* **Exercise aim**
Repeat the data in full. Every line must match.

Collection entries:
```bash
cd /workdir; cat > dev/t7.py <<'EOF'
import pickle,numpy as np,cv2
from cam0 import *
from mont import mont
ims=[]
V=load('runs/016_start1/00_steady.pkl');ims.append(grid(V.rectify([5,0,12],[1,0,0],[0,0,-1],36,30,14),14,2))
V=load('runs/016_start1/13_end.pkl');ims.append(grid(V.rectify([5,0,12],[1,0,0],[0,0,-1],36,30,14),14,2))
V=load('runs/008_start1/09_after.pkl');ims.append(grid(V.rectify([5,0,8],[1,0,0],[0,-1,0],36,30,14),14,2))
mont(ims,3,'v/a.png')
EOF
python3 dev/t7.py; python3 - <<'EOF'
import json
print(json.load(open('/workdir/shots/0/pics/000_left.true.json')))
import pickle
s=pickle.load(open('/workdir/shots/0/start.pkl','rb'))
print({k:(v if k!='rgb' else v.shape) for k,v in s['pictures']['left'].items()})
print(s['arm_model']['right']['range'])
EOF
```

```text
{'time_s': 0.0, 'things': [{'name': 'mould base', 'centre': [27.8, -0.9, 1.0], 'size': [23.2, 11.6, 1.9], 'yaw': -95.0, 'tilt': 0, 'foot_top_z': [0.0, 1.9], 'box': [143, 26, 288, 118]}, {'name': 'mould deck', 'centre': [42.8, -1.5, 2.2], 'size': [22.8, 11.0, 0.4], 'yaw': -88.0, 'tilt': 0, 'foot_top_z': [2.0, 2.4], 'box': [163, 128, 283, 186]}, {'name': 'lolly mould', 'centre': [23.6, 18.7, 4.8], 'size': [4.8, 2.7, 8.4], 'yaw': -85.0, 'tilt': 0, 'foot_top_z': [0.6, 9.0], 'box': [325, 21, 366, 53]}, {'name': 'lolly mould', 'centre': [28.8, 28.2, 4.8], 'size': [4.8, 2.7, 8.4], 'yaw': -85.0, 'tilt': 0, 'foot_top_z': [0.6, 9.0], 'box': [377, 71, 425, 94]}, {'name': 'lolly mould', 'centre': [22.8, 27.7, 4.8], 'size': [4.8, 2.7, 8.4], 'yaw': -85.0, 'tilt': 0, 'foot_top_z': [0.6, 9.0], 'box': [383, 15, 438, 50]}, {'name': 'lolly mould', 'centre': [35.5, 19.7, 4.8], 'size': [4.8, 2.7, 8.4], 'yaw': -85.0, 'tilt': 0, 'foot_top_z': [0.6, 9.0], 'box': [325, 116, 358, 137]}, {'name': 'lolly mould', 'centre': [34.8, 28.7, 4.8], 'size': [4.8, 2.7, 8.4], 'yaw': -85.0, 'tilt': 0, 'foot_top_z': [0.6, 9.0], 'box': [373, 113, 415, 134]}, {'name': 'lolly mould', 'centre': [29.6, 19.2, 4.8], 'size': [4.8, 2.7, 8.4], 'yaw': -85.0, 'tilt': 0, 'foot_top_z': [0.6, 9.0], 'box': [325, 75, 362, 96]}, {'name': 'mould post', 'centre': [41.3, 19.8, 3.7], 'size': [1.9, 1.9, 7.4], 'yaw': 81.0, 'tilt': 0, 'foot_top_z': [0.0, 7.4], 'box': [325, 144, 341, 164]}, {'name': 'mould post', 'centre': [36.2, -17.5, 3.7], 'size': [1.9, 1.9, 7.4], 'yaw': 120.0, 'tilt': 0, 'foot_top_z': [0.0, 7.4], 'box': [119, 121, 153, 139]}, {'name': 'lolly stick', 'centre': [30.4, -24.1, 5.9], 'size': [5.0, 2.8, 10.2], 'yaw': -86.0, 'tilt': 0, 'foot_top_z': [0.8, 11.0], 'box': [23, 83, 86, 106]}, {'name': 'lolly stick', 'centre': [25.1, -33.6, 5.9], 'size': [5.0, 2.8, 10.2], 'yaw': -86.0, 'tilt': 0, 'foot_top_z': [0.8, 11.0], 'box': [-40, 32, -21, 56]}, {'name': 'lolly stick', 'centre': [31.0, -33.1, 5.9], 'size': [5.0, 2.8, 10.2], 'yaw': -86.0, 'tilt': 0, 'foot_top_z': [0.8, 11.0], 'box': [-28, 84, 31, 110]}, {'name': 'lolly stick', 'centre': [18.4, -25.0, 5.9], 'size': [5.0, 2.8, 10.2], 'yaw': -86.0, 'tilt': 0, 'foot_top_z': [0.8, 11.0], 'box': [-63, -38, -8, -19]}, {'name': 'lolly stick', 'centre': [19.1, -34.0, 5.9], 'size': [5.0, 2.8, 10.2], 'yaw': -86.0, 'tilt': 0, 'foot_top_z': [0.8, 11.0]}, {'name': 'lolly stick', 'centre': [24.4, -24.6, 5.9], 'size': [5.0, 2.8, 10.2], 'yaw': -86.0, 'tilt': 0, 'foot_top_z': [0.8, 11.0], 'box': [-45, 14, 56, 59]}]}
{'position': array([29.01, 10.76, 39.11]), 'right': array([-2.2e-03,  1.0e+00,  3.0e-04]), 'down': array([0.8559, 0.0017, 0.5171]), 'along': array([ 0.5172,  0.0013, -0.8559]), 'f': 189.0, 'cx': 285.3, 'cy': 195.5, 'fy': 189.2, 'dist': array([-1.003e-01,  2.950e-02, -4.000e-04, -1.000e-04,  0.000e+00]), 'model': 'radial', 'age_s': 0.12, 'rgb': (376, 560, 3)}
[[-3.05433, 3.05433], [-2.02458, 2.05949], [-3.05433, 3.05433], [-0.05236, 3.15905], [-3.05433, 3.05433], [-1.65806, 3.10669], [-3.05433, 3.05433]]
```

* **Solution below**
```bash
cd /workdir; cat > dev/t7.py <<'EOF'
import pickle,numpy as np,cv2
from cam0 import *
from mont import mont
ims=[]
V=load('runs/016_start1/00_steady.pkl');ims.append(grid(V.rectify([5,0,12],[1,0,0],[0,0,-1],36,30,14),14,2))
V=load('runs/016_start1/13_end.pkl');ims.append(grid(V.rectify([5,0,12],[1,0,0],[0,0,-1],36,30,14),14,2))
V=load('runs/008_start1/09_after.pkl');ims.append(grid(V.rectify([5,0,8],[1,0,0],[0,-1,0],36,30,14),14,2))
mont(ims,3,'v/a.png')
EOF
python3 dev/t7.py; python3 - <<'EOF'
import json
print(json.load(open('/workdir/shots/0/pics/000_left.true.json')))
import pickle
s=pickle.load(open('/workdir/shots/0/start.pkl','rb'))
print({k:(v if k!='rgb' else v.shape) for k,v in s['pictures']['left'].items()})
print(s['arm_model']['right']['range'])
EOF
```

```text
{'time_s': 0.0, 'things': [{'name': 'mould base', 'centre': [27.8, -0.9, 1.0], 'size': [23.2, 11.6, 1.9], 'yaw': -95.0, 'tilt': 0, 'foot_top_z': [0.0, 1.9], 'box': [143, 26, 288, 118]}, {'name': 'mould deck', 'centre': [42.8, -1.5, 2.2], 'size': [22.8, 11.0, 0.4], 'yaw': -88.0, 'tilt': 0, 'foot_top_z': [2.0, 2.4], 'box': [163, 128, 283, 186]}, {'name': 'lolly mould', 'centre': [23.6, 18.7, 4.8], 'size': [4.8, 2.7, 8.4], 'yaw': -85.0, 'tilt': 0, 'foot_top_z': [0.6, 9.0], 'box': [325, 21, 366, 53]}, {'name': 'lolly mould', 'centre': [28.8, 28.2, 4.8], 'size': [4.8, 2.7, 8.4], 'yaw': -85.0, 'tilt': 0, 'foot_top_z': [0.6, 9.0], 'box': [377, 71, 425, 94]}, {'name': 'lolly mould', 'centre': [22.8, 27.7, 4.8], 'size': [4.8, 2.7, 8.4], 'yaw': -85.0, 'tilt': 0, 'foot_top_z': [0.6, 9.0], 'box': [383, 15, 438, 50]}, {'name': 'lolly mould', 'centre': [35.5, 19.7, 4.8], 'size': [4.8, 2.7, 8.4], 'yaw': -85.0, 'tilt': 0, 'foot_top_z': [0.6, 9.0], 'box': [325, 116, 358, 137]}, {'name': 'lolly mould', 'centre': [34.8, 28.7, 4.8], 'size': [4.8, 2.7, 8.4], 'yaw': -85.0, 'tilt': 0, 'foot_top_z': [0.6, 9.0], 'box': [373, 113, 415, 134]}, {'name': 'lolly mould', 'centre': [29.6, 19.2, 4.8], 'size': [4.8, 2.7, 8.4], 'yaw': -85.0, 'tilt': 0, 'foot_top_z': [0.6, 9.0], 'box': [325, 75, 362, 96]}, {'name': 'mould post', 'centre': [41.3, 19.8, 3.7], 'size': [1.9, 1.9, 7.4], 'yaw': 81.0, 'tilt': 0, 'foot_top_z': [0.0, 7.4], 'box': [325, 144, 341, 164]}, {'name': 'mould post', 'centre': [36.2, -17.5, 3.7], 'size': [1.9, 1.9, 7.4], 'yaw': 120.0, 'tilt': 0, 'foot_top_z': [0.0, 7.4], 'box': [119, 121, 153, 139]}, {'name': 'lolly stick', 'centre': [30.4, -24.1, 5.9], 'size': [5.0, 2.8, 10.2], 'yaw': -86.0, 'tilt': 0, 'foot_top_z': [0.8, 11.0], 'box': [23, 83, 86, 106]}, {'name': 'lolly stick', 'centre': [25.1, -33.6, 5.9], 'size': [5.0, 2.8, 10.2], 'yaw': -86.0, 'tilt': 0, 'foot_top_z': [0.8, 11.0], 'box': [-40, 32, -21, 56]}, {'name': 'lolly stick', 'centre': [31.0, -33.1, 5.9], 'size': [5.0, 2.8, 10.2], 'yaw': -86.0, 'tilt': 0, 'foot_top_z': [0.8, 11.0], 'box': [-28, 84, 31, 110]}, {'name': 'lolly stick', 'centre': [18.4, -25.0, 5.9], 'size': [5.0, 2.8, 10.2], 'yaw': -86.0, 'tilt': 0, 'foot_top_z': [0.8, 11.0], 'box': [-63, -38, -8, -19]}, {'name': 'lolly stick', 'centre': [19.1, -34.0, 5.9], 'size': [5.0, 2.8, 10.2], 'yaw': -86.0, 'tilt': 0, 'foot_top_z': [0.8, 11.0]}, {'name': 'lolly stick', 'centre': [24.4, -24.6, 5.9], 'size': [5.0, 2.8, 10.2], 'yaw': -86.0, 'tilt': 0, 'foot_top_z': [0.8, 11.0], 'box': [-45, 14, 56, 59]}]}
{'position': array([29.01, 10.76, 39.11]), 'right': array([-2.2e-03,  1.0e+00,  3.0e-04]), 'down': array([0.8559, 0.0017, 0.5171]), 'along': array([ 0.5172,  0.0013, -0.8559]), 'f': 189.0, 'cx': 285.3, 'cy': 195.5, 'fy': 189.2, 'dist': array([-1.003e-01,  2.950e-02, -4.000e-04, -1.000e-04,  0.000e+00]), 'model': 'radial', 'age_s': 0.12, 'rgb': (376, 560, 3)}
[[-3.05433, 3.05433], [-2.02458, 2.05949], [-3.05433, 3.05433], [-0.05236, 3.15905], [-3.05433, 3.05433], [-1.65806, 3.10669], [-3.05433, 3.05433]]
```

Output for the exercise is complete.